Aug 2024
Designing with AI: Speed, Judgment, and Human Taste
A reflection on where AI accelerates design research and generation—and where empathy, aesthetics, and self-reflection still matter.
Over several months, I explored AI through Harari’s Sapiens: A Brief History of Humankind, The Age of AI and Our Future, Professor Hung-Yi Lee’s Introduction to GenAI, NN Group’s Design Taste vs. Technical Skills in the Era of AI, and Tetiana Gulei’s LinkedIn Learning course Using AI in the UX Design Process. These sources led me to reflect on two areas of design work: research and generation.
AI in design research
Expanding a search without adding the same time cost
In competitor analysis, large language models can help broaden an initial search for direct and indirect competitors. For example:
“I am creating a fitness app for professionals aged 24–36 in the Netherlands. Identify ten leading fitness apps in the local market for this audience.”
The output can then be refined for a specific need, such as comparing strengths and weaknesses.
Reconsidering the sequence of research activities
AI can quickly generate many possibilities, which led me to reconsider the order of activities such as personas and interviews. Traditionally, personas are synthesized from interview data, as in my earlier design project. With AI, a team could first generate possible personas, then use stakeholder discussions and user interviews to examine them.
AlphaZero offers a related example: its chess strategies emerged through training rather than direct human instruction. It shows how AI can surface possibilities that established methods may not anticipate.
Drafting and refining interview questions
AI can quickly draft and refine interview questions. Providing structure, context, a role, or examples can help it produce more useful prompts, including icebreakers.
Considerations in research
My main considerations are empathy, data security, accuracy, the time frame of source data, and whether the context is B2B or B2C. I am especially concerned with empathy: sensitive topics and the feelings of interviewees still require human attention.
AI in design generation
Generating storyboard images
I used Adobe Firefly to create two before-and-after images in about 45 minutes. Compared with searching for suitable images or arranging a photo shoot, the process saved time. The details were imperfect—the helmet appears to float above the person’s head—but the images still served their communication purpose.
“A semiconductor company's training center integrating AR into the training process. “


Using the AEIOU framework—Activities, Environments, Interactions, Objects, and Users—to structure the prompt helped me generate images closer to what I needed.
Creating custom avatars and photos
Figma plugins such as Freepik also helped me generate customized avatars and photos for design output.
Objective communication and subjective expression
I find AI most useful for objective images and illustrations, such as scenario diagrams. It is less effective for work grounded in subjective emotion or personal expression. Brand identities, personal logos, calligraphy, and similar work are closely connected to individual experience, observation, imagination, and aesthetics.
At the Hengshan Calligraphy Art Center, I encountered 黃伯思’s 對酒當歌,人生幾何. The work made me wonder whether AI could reproduce Cao Cao’s experience of his era or imagine a contemporary calligrapher replacing the traditional brush with fabric. This piece was created with fabric rather than written with a brush.

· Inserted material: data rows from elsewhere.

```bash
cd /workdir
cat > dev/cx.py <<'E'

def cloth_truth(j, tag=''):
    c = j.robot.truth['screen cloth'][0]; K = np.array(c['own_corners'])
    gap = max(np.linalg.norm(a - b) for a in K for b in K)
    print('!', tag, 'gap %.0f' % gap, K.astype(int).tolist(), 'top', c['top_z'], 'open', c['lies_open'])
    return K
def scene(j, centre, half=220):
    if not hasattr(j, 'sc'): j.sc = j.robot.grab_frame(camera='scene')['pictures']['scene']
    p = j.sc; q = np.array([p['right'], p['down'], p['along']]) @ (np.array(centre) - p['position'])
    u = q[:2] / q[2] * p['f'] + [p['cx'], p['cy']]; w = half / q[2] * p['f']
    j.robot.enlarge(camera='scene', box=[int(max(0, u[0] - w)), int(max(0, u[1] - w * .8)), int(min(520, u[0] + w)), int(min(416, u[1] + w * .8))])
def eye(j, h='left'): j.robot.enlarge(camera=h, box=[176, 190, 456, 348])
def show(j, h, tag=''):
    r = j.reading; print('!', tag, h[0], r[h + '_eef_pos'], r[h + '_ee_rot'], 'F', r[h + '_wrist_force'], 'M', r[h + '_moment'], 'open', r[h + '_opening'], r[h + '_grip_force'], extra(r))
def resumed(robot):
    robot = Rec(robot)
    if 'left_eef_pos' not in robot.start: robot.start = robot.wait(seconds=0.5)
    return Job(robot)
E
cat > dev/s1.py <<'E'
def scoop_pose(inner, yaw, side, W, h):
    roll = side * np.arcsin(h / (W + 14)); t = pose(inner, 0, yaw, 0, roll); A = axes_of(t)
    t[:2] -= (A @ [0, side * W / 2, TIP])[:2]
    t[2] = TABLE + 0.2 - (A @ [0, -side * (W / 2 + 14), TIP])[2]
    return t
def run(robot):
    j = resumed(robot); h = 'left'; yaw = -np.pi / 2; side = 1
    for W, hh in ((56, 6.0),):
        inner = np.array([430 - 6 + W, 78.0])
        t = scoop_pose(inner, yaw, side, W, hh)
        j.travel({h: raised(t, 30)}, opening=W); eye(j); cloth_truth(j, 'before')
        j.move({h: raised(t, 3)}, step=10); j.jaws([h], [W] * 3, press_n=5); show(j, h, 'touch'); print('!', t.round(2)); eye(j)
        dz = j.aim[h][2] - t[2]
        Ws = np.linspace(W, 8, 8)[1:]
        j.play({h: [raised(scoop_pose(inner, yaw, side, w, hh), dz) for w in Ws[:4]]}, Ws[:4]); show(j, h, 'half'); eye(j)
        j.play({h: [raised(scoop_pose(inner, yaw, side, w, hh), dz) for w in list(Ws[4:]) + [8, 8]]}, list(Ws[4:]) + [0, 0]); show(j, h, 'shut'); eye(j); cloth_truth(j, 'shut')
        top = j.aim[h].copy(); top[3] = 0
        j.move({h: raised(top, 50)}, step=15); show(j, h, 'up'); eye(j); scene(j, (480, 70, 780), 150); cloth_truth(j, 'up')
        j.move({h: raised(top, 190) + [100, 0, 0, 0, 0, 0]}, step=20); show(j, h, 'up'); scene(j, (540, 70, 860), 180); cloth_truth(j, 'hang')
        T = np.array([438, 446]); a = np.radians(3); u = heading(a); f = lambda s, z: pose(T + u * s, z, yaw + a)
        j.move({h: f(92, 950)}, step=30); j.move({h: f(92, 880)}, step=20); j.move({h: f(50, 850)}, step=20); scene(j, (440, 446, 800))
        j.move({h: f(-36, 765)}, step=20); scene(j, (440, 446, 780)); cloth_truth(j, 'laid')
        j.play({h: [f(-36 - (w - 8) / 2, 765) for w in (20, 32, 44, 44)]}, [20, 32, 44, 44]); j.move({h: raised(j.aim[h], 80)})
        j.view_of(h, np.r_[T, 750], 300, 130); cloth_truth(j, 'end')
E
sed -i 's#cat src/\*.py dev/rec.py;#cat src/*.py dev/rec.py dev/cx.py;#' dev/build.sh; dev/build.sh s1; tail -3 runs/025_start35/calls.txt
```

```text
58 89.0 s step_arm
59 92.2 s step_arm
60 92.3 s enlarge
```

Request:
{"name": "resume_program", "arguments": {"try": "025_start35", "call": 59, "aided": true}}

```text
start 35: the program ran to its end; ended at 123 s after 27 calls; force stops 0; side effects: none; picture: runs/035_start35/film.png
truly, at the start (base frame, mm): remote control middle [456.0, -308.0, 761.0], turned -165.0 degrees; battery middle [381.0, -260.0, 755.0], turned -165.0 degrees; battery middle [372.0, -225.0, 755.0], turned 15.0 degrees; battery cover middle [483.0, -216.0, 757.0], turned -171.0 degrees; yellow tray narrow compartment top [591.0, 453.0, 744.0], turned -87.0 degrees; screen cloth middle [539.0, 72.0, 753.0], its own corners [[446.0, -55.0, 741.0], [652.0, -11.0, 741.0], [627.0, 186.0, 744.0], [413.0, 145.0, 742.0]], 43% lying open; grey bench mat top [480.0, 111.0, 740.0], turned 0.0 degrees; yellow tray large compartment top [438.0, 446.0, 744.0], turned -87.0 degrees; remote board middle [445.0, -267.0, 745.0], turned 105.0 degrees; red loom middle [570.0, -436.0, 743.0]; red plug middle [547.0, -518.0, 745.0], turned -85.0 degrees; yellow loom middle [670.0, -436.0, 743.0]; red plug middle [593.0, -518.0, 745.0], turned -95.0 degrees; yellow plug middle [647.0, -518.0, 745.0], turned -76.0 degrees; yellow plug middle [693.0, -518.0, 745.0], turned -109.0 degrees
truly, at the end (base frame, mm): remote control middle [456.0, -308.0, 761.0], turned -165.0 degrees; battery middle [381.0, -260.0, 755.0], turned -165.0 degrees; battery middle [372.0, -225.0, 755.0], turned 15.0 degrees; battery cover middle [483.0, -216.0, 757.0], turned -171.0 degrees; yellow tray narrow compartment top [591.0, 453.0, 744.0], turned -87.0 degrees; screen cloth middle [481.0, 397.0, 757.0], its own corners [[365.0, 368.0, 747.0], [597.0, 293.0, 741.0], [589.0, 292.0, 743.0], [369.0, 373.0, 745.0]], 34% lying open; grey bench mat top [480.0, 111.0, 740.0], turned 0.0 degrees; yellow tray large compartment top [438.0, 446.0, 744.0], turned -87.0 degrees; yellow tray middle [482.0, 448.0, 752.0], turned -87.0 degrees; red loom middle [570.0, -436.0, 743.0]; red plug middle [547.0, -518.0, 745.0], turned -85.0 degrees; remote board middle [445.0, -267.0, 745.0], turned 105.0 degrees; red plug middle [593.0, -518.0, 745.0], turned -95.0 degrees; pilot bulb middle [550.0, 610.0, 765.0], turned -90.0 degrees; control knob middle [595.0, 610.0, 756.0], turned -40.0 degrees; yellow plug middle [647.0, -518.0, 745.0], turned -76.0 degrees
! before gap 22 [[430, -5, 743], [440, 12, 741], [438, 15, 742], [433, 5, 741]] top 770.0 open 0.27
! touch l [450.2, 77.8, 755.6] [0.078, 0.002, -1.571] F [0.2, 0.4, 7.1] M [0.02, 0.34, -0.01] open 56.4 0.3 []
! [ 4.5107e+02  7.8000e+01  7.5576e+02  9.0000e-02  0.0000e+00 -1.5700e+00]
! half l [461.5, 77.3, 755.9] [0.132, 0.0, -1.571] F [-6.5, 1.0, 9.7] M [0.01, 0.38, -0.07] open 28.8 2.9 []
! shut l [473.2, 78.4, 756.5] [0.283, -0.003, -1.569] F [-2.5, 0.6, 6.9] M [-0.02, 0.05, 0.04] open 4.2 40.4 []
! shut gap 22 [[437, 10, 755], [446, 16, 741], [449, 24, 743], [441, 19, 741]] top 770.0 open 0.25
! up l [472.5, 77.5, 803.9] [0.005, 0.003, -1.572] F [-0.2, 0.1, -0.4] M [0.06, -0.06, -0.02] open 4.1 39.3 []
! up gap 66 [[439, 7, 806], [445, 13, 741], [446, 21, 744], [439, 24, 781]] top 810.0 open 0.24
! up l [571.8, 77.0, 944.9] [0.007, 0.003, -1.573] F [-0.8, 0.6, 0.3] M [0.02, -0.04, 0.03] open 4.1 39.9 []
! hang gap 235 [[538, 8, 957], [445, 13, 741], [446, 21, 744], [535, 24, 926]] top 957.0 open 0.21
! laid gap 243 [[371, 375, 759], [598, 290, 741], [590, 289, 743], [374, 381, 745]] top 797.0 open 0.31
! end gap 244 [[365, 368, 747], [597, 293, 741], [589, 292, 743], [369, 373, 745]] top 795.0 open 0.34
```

Calligrapher Tong Yang-Tzu’s 知其白守其黑 is another work that resonates with me.

I also continue to find Lindon Leader’s 1994 FedEx logo remarkably clever.

I believe the language-based generation of LLMs still struggles to produce work rooted in this kind of experience and expression.
Reflection
AI can accelerate time-consuming work such as searching for information, organizing material, and generating visual possibilities. At the same time, I believe empathy, aesthetics, and self-reflection remain important parts of a designer’s value, and each requires long-term cultivation.
Naval Ravikant has suggested refreshing our skills every nine months. As AI accelerates the work around us, I want to keep developing both my technical tools and my human abilities.
From a historical standpoint, I view the AI revolution with optimism. Revolutions have always centered around information and energy. The Agricultural Revolution enabled the accumulation of information through settlement. The Industrial Revolution harnessed fossil fuels for energy conversion. The Technology Revolution, driven by computers and the internet, facilitated boundless information transmission. As for the AI Revolution? Turing designed the first computer in 1943, and AI was measured by its ability to mimic human intelligence. However, with advancements in algorithms and computational power, AI now surpasses human rationality, challenging how we create and process information.
I also recommend Professor Hung-Yi Lee’s course for an accessible and humorous introduction to AI. As a non-technical learner, I found the first five lectures especially enjoyable.